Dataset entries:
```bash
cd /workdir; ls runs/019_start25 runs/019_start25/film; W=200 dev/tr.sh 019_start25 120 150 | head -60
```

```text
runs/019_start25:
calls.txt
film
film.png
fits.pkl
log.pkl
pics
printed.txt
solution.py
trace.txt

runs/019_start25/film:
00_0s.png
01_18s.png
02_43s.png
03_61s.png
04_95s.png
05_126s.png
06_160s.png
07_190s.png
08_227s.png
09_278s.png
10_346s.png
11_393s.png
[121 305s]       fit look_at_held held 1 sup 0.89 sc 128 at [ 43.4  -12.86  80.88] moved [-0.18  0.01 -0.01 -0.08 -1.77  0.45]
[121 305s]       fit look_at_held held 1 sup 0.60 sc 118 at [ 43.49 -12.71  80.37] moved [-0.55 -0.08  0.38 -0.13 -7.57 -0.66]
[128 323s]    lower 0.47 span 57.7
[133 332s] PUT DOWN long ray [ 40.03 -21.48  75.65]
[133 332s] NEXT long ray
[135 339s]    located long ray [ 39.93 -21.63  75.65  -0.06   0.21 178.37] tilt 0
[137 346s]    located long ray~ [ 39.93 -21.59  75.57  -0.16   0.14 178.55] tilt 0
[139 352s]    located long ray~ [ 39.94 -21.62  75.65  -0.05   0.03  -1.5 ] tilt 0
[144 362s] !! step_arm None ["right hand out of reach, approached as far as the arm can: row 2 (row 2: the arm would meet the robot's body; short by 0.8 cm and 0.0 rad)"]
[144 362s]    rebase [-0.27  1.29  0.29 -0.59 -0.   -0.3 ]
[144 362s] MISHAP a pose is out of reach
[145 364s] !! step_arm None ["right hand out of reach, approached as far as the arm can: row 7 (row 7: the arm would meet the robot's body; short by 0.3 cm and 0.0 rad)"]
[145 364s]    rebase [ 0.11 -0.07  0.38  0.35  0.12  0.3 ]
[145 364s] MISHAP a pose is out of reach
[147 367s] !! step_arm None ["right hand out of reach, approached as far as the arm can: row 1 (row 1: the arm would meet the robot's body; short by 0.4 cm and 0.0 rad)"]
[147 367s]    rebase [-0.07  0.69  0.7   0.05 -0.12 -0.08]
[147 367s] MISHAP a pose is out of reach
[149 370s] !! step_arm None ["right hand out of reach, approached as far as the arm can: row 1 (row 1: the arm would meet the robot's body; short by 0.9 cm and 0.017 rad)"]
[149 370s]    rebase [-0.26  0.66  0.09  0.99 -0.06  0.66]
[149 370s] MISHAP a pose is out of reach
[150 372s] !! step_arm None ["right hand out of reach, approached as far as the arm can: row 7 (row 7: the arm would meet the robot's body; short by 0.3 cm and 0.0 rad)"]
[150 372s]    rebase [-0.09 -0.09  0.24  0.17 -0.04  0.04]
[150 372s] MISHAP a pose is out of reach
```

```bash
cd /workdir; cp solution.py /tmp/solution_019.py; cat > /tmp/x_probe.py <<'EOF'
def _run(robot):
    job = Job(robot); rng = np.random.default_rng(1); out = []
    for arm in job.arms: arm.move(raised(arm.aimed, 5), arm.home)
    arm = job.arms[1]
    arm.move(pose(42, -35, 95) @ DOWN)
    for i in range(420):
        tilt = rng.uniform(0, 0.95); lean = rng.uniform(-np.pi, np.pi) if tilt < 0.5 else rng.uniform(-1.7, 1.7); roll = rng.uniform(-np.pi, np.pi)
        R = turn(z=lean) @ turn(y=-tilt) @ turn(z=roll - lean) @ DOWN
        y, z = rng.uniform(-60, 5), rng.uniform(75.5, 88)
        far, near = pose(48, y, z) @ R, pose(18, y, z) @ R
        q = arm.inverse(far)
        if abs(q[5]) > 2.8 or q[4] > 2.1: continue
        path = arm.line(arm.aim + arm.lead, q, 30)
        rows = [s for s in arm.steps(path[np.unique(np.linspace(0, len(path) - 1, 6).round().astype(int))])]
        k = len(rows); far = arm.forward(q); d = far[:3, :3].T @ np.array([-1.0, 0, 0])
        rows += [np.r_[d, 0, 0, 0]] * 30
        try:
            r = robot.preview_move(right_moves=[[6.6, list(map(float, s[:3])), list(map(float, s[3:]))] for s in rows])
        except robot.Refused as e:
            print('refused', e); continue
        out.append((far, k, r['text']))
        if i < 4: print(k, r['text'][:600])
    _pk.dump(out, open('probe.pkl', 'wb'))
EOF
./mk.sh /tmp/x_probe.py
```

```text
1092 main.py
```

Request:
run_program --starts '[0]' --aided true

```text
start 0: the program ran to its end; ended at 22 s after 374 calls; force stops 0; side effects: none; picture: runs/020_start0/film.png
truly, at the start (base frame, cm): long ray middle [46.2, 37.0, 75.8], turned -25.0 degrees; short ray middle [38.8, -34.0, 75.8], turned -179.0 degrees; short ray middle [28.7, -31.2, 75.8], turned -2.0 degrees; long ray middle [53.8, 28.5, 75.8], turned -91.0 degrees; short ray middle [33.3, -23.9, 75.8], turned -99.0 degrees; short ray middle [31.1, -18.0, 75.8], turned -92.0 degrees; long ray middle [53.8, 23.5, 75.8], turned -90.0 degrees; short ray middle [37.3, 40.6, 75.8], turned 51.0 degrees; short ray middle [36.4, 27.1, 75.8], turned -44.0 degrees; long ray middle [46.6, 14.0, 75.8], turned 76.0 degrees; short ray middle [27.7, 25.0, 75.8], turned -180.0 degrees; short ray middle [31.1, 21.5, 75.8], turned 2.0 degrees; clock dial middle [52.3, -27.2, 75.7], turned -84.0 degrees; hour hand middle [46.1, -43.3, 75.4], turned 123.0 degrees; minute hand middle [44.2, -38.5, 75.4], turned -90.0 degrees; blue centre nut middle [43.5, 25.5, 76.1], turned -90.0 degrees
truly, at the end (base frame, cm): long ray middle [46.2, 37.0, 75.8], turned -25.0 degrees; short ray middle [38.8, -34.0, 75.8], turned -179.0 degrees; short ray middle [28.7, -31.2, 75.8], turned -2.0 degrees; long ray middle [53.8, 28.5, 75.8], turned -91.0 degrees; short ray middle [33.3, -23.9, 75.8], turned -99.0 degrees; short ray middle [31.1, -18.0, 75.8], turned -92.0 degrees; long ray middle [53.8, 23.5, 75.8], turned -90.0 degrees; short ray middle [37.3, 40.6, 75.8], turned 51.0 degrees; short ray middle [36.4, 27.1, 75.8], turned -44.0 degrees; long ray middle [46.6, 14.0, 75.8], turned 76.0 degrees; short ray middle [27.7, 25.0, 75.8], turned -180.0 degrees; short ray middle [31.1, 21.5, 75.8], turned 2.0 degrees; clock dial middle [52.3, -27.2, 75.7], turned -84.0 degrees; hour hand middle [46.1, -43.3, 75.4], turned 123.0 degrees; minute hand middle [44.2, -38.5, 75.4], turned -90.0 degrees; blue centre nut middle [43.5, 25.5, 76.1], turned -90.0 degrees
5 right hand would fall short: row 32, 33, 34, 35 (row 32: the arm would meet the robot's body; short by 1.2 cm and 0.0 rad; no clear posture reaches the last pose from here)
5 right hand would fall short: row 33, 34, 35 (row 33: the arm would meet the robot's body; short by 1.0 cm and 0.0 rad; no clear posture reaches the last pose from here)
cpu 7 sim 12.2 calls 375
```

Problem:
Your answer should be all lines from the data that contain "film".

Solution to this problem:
cd /workdir; ls runs/019_start25 runs/019_start25/film; W=200 dev/tr.sh 019_start25 120 150 | head -60
film
film.png
runs/019_start25/film:
start 0: the program ran to its end; ended at 22 s after 374 calls; force stops 0; side effects: none; picture: runs/020_start0/film.png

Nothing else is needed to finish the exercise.